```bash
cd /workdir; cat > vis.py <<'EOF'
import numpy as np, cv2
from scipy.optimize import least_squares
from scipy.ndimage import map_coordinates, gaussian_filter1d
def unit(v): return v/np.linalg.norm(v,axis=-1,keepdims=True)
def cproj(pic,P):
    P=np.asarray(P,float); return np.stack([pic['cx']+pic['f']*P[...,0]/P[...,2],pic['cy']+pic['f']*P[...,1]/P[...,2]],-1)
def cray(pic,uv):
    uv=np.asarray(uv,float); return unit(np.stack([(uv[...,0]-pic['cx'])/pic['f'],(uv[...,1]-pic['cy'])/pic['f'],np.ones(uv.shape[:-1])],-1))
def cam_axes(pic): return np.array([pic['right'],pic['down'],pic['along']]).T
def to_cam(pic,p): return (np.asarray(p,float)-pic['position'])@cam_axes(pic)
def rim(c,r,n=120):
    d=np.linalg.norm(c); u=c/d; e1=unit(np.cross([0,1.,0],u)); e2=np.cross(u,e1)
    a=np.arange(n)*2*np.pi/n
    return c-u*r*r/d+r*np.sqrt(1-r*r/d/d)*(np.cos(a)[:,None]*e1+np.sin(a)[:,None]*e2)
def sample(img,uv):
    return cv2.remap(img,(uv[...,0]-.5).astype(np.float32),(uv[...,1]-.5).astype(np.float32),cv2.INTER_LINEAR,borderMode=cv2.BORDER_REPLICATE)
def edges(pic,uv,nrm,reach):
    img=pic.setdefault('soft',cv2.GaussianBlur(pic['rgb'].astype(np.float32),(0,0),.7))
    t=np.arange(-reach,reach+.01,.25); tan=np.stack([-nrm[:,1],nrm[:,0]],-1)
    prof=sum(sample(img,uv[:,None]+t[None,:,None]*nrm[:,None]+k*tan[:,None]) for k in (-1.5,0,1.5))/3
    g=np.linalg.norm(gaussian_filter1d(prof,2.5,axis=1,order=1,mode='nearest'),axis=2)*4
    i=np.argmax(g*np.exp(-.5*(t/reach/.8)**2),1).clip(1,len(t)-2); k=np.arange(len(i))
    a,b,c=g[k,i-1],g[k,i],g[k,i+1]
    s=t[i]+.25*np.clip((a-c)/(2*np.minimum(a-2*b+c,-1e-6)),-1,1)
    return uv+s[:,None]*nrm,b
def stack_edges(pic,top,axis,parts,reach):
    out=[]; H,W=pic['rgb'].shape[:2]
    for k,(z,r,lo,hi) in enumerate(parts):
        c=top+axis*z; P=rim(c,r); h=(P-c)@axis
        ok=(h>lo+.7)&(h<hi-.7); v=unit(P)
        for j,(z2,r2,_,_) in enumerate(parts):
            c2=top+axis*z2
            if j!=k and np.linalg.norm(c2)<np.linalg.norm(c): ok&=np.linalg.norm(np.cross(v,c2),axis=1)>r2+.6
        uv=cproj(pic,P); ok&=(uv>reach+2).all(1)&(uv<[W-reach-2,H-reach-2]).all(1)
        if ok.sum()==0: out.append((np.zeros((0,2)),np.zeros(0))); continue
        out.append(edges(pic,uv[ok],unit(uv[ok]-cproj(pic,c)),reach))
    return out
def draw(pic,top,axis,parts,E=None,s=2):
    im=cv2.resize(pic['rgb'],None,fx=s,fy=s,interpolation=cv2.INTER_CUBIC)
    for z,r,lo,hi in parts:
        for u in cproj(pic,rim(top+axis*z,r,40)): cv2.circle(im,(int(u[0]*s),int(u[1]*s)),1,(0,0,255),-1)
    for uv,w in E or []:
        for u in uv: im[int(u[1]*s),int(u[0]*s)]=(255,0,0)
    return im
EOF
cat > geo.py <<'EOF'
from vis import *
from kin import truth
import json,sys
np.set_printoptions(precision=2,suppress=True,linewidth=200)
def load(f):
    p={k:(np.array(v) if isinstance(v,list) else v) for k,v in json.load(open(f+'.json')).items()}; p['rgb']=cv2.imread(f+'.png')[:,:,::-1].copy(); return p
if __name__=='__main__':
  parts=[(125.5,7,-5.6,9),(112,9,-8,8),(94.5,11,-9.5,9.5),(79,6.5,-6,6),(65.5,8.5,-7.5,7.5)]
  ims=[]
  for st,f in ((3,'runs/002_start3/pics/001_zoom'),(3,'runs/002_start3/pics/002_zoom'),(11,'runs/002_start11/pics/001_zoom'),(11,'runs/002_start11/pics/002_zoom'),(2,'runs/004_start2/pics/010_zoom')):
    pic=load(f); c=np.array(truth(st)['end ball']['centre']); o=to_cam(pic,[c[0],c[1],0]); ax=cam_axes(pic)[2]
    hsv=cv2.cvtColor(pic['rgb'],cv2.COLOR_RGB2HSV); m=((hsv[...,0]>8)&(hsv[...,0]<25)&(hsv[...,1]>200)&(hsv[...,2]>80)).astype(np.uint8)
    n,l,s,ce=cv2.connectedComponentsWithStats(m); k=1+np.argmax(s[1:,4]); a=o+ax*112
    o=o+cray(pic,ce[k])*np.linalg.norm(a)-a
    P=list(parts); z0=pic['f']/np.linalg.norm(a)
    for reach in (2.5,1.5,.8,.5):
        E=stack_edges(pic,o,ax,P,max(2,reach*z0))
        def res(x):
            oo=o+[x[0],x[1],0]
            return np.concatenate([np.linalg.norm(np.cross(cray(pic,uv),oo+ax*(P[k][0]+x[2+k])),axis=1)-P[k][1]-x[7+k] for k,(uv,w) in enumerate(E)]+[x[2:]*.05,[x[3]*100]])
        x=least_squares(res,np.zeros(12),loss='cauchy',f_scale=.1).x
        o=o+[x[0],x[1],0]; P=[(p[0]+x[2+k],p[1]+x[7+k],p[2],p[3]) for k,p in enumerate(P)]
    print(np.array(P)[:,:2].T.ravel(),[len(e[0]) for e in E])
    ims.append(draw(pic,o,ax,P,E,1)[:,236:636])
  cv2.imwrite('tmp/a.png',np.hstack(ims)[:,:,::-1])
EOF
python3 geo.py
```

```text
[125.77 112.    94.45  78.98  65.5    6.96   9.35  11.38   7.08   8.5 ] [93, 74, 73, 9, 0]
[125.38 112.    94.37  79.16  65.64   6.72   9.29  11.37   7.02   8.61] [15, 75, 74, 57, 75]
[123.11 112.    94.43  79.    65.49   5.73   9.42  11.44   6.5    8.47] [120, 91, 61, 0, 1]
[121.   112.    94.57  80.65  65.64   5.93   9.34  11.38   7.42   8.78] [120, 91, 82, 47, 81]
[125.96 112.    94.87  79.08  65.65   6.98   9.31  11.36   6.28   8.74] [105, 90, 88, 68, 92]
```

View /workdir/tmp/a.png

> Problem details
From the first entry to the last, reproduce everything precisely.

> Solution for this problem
```bash
cd /workdir; cat > vis.py <<'EOF'
import numpy as np, cv2
from scipy.optimize import least_squares
from scipy.ndimage import map_coordinates, gaussian_filter1d
def unit(v): return v/np.linalg.norm(v,axis=-1,keepdims=True)
def cproj(pic,P):
    P=np.asarray(P,float); return np.stack([pic['cx']+pic['f']*P[...,0]/P[...,2],pic['cy']+pic['f']*P[...,1]/P[...,2]],-1)
def cray(pic,uv):
    uv=np.asarray(uv,float); return unit(np.stack([(uv[...,0]-pic['cx'])/pic['f'],(uv[...,1]-pic['cy'])/pic['f'],np.ones(uv.shape[:-1])],-1))
def cam_axes(pic): return np.array([pic['right'],pic['down'],pic['along']]).T
def to_cam(pic,p): return (np.asarray(p,float)-pic['position'])@cam_axes(pic)
def rim(c,r,n=120):
    d=np.linalg.norm(c); u=c/d; e1=unit(np.cross([0,1.,0],u)); e2=np.cross(u,e1)
    a=np.arange(n)*2*np.pi/n
    return c-u*r*r/d+r*np.sqrt(1-r*r/d/d)*(np.cos(a)[:,None]*e1+np.sin(a)[:,None]*e2)
def sample(img,uv):
    return cv2.remap(img,(uv[...,0]-.5).astype(np.float32),(uv[...,1]-.5).astype(np.float32),cv2.INTER_LINEAR,borderMode=cv2.BORDER_REPLICATE)
def edges(pic,uv,nrm,reach):
    img=pic.setdefault('soft',cv2.GaussianBlur(pic['rgb'].astype(np.float32),(0,0),.7))
    t=np.arange(-reach,reach+.01,.25); tan=np.stack([-nrm[:,1],nrm[:,0]],-1)
    prof=sum(sample(img,uv[:,None]+t[None,:,None]*nrm[:,None]+k*tan[:,None]) for k in (-1.5,0,1.5))/3
    g=np.linalg.norm(gaussian_filter1d(prof,2.5,axis=1,order=1,mode='nearest'),axis=2)*4
    i=np.argmax(g*np.exp(-.5*(t/reach/.8)**2),1).clip(1,len(t)-2); k=np.arange(len(i))
    a,b,c=g[k,i-1],g[k,i],g[k,i+1]
    s=t[i]+.25*np.clip((a-c)/(2*np.minimum(a-2*b+c,-1e-6)),-1,1)
    return uv+s[:,None]*nrm,b
def stack_edges(pic,top,axis,parts,reach):
    out=[]; H,W=pic['rgb'].shape[:2]
    for k,(z,r,lo,hi) in enumerate(parts):
        c=top+axis*z; P=rim(c,r); h=(P-c)@axis
        ok=(h>lo+.7)&(h<hi-.7); v=unit(P)
        for j,(z2,r2,_,_) in enumerate(parts):
            c2=top+axis*z2
            if j!=k and np.linalg.norm(c2)<np.linalg.norm(c): ok&=np.linalg.norm(np.cross(v,c2),axis=1)>r2+.6
        uv=cproj(pic,P); ok&=(uv>reach+2).all(1)&(uv<[W-reach-2,H-reach-2]).all(1)
        if ok.sum()==0: out.append((np.zeros((0,2)),np.zeros(0))); continue
        out.append(edges(pic,uv[ok],unit(uv[ok]-cproj(pic,c)),reach))
    return out
def draw(pic,top,axis,parts,E=None,s=2):
    im=cv2.resize(pic['rgb'],None,fx=s,fy=s,interpolation=cv2.INTER_CUBIC)
    for z,r,lo,hi in parts:
        for u in cproj(pic,rim(top+axis*z,r,40)): cv2.circle(im,(int(u[0]*s),int(u[1]*s)),1,(0,0,255),-1)
    for uv,w in E or []:
        for u in uv: im[int(u[1]*s),int(u[0]*s)]=(255,0,0)
    return im
EOF
cat > geo.py <<'EOF'
from vis import *
from kin import truth
import json,sys
np.set_printoptions(precision=2,suppress=True,linewidth=200)
def load(f):
    p={k:(np.array(v) if isinstance(v,list) else v) for k,v in json.load(open(f+'.json')).items()}; p['rgb']=cv2.imread(f+'.png')[:,:,::-1].copy(); return p
if __name__=='__main__':
  parts=[(125.5,7,-5.6,9),(112,9,-8,8),(94.5,11,-9.5,9.5),(79,6.5,-6,6),(65.5,8.5,-7.5,7.5)]
  ims=[]
  for st,f in ((3,'runs/002_start3/pics/001_zoom'),(3,'runs/002_start3/pics/002_zoom'),(11,'runs/002_start11/pics/001_zoom'),(11,'runs/002_start11/pics/002_zoom'),(2,'runs/004_start2/pics/010_zoom')):
    pic=load(f); c=np.array(truth(st)['end ball']['centre']); o=to_cam(pic,[c[0],c[1],0]); ax=cam_axes(pic)[2]
    hsv=cv2.cvtColor(pic['rgb'],cv2.COLOR_RGB2HSV); m=((hsv[...,0]>8)&(hsv[...,0]<25)&(hsv[...,1]>200)&(hsv[...,2]>80)).astype(np.uint8)
    n,l,s,ce=cv2.connectedComponentsWithStats(m); k=1+np.argmax(s[1:,4]); a=o+ax*112
    o=o+cray(pic,ce[k])*np.linalg.norm(a)-a
    P=list(parts); z0=pic['f']/np.linalg.norm(a)
    for reach in (2.5,1.5,.8,.5):
        E=stack_edges(pic,o,ax,P,max(2,reach*z0))
        def res(x):
            oo=o+[x[0],x[1],0]
            return np.concatenate([np.linalg.norm(np.cross(cray(pic,uv),oo+ax*(P[k][0]+x[2+k])),axis=1)-P[k][1]-x[7+k] for k,(uv,w) in enumerate(E)]+[x[2:]*.05,[x[3]*100]])
        x=least_squares(res,np.zeros(12),loss='cauchy',f_scale=.1).x
        o=o+[x[0],x[1],0]; P=[(p[0]+x[2+k],p[1]+x[7+k],p[2],p[3]) for k,p in enumerate(P)]
    print(np.array(P)[:,:2].T.ravel(),[len(e[0]) for e in E])
    ims.append(draw(pic,o,ax,P,E,1)[:,236:636])
  cv2.imwrite('tmp/a.png',np.hstack(ims)[:,:,::-1])
EOF
python3 geo.py
```

```text
[125.77 112.    94.45  78.98  65.5    6.96   9.35  11.38   7.08   8.5 ] [93, 74, 73, 9, 0]
[125.38 112.    94.37  79.16  65.64   6.72   9.29  11.37   7.02   8.61] [15, 75, 74, 57, 75]
[123.11 112.    94.43  79.    65.49   5.73   9.42  11.44   6.5    8.47] [120, 91, 61, 0, 1]
[121.   112.    94.57  80.65  65.64   5.93   9.34  11.38   7.42   8.78] [120, 91, 82, 47, 81]
[125.96 112.    94.87  79.08  65.65   6.98   9.31  11.36   6.28   8.74] [105, 90, 88, 68, 92]
```

View /workdir/tmp/a.png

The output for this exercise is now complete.